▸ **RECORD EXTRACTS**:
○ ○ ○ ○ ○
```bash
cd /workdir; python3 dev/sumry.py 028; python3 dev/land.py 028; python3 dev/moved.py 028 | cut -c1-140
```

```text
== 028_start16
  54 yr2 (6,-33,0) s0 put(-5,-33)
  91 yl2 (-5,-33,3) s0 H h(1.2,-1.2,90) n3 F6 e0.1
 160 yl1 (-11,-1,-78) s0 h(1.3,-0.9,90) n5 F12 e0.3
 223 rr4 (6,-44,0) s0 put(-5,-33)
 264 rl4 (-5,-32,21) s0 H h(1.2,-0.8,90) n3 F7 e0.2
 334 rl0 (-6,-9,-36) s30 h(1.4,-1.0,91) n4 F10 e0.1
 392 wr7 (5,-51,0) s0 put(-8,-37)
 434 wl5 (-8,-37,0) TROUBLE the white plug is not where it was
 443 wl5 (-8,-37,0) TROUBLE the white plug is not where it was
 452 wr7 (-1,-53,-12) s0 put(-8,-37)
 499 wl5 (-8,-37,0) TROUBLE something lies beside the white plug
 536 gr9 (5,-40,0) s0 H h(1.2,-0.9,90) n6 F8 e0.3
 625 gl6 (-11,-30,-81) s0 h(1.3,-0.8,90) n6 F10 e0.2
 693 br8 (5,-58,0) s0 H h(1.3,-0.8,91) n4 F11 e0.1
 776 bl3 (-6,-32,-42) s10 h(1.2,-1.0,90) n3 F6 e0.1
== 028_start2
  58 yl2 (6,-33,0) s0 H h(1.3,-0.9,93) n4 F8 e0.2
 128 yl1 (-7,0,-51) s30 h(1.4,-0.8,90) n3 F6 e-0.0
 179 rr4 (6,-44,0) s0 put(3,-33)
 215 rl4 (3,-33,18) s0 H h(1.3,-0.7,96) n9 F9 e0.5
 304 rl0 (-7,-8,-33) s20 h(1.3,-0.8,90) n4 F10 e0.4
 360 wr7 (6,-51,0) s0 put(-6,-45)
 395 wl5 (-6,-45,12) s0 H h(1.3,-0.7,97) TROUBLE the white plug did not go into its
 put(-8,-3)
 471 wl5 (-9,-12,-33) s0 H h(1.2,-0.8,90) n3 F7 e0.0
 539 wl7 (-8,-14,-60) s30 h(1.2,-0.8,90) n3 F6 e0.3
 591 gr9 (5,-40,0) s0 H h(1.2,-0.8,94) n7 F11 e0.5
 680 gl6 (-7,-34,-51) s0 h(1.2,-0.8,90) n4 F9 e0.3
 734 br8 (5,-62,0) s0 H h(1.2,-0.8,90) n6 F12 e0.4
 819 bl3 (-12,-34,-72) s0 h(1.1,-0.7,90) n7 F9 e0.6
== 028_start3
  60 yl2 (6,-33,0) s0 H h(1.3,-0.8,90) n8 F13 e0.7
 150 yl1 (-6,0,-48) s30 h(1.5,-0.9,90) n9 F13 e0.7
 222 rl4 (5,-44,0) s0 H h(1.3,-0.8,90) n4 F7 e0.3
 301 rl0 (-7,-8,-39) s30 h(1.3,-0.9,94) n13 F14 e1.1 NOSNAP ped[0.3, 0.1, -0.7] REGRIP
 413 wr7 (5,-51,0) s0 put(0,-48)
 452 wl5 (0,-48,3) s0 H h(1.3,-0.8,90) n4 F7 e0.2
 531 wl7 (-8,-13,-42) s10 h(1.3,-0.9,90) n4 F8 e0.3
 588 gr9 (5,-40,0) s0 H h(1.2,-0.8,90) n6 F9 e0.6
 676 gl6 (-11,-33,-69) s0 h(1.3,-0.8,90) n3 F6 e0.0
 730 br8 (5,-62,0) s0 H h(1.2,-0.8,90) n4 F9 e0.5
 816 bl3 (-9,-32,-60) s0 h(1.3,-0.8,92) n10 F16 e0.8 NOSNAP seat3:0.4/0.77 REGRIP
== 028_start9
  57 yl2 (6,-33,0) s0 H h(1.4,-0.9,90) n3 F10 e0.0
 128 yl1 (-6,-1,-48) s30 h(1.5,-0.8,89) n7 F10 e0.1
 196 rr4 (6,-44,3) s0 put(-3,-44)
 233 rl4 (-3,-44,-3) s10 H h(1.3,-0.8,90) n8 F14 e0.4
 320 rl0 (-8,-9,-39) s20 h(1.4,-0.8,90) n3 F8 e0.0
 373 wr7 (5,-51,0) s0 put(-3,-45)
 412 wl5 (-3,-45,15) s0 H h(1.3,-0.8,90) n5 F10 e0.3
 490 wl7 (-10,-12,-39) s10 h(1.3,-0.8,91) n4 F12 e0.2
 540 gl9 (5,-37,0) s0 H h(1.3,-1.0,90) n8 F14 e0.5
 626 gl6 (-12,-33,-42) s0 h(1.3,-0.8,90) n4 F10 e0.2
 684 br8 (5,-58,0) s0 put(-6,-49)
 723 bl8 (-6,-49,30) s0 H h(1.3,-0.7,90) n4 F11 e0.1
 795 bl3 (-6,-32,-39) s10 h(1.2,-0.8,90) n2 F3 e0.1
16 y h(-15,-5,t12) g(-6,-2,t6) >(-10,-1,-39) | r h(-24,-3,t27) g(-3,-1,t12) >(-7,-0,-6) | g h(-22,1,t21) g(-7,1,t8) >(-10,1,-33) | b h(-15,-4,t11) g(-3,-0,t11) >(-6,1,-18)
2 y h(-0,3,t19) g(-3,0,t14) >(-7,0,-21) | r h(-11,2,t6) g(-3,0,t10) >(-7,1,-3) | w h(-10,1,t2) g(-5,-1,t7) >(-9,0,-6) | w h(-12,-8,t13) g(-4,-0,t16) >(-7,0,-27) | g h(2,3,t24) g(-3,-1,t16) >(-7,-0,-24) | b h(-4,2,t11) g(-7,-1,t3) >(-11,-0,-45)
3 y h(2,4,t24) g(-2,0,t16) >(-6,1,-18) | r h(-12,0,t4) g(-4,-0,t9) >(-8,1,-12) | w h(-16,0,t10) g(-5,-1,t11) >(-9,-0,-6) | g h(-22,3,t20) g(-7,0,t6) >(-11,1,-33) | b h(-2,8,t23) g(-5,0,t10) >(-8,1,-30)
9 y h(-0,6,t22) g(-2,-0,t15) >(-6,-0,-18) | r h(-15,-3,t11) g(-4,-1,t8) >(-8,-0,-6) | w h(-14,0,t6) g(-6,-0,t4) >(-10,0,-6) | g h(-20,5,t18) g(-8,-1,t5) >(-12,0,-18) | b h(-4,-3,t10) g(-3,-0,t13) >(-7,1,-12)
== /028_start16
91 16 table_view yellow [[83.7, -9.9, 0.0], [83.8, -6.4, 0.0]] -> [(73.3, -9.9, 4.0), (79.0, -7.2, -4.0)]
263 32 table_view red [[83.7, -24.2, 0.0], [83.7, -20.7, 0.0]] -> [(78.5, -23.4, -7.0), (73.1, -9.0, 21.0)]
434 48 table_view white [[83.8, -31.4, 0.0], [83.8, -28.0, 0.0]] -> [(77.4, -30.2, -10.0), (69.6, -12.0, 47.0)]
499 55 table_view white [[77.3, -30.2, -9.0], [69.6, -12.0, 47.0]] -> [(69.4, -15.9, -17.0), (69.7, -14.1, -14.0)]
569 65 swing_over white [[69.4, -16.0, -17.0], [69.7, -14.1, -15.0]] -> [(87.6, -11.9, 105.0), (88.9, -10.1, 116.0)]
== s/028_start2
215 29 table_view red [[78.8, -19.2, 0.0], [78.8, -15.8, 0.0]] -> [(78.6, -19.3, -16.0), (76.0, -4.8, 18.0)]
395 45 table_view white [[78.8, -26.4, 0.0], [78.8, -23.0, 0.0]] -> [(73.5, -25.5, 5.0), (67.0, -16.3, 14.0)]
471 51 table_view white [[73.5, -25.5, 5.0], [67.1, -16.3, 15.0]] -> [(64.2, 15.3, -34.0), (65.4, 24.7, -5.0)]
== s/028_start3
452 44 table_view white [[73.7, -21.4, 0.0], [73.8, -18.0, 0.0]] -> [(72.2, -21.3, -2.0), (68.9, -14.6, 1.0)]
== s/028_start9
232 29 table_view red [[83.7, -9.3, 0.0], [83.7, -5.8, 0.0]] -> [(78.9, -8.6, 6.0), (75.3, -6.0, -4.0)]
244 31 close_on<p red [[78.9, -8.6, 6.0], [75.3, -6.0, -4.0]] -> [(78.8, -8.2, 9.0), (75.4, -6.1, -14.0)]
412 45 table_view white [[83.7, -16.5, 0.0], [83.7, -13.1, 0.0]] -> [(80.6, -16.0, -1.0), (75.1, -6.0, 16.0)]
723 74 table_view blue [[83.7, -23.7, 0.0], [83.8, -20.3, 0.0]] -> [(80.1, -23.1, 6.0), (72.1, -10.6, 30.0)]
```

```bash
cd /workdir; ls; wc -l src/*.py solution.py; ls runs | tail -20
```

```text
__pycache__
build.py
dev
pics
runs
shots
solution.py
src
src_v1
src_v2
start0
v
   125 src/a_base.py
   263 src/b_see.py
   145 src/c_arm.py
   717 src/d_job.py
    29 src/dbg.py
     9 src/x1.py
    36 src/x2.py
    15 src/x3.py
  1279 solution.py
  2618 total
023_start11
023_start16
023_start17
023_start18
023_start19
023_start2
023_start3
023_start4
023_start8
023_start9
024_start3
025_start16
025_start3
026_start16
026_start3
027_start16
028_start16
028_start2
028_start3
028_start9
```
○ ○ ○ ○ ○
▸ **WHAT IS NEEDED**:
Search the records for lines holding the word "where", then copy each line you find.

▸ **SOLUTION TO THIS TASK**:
 434 wl5 (-8,-37,0) TROUBLE the white plug is not where it was
 443 wl5 (-8,-37,0) TROUBLE the white plug is not where it was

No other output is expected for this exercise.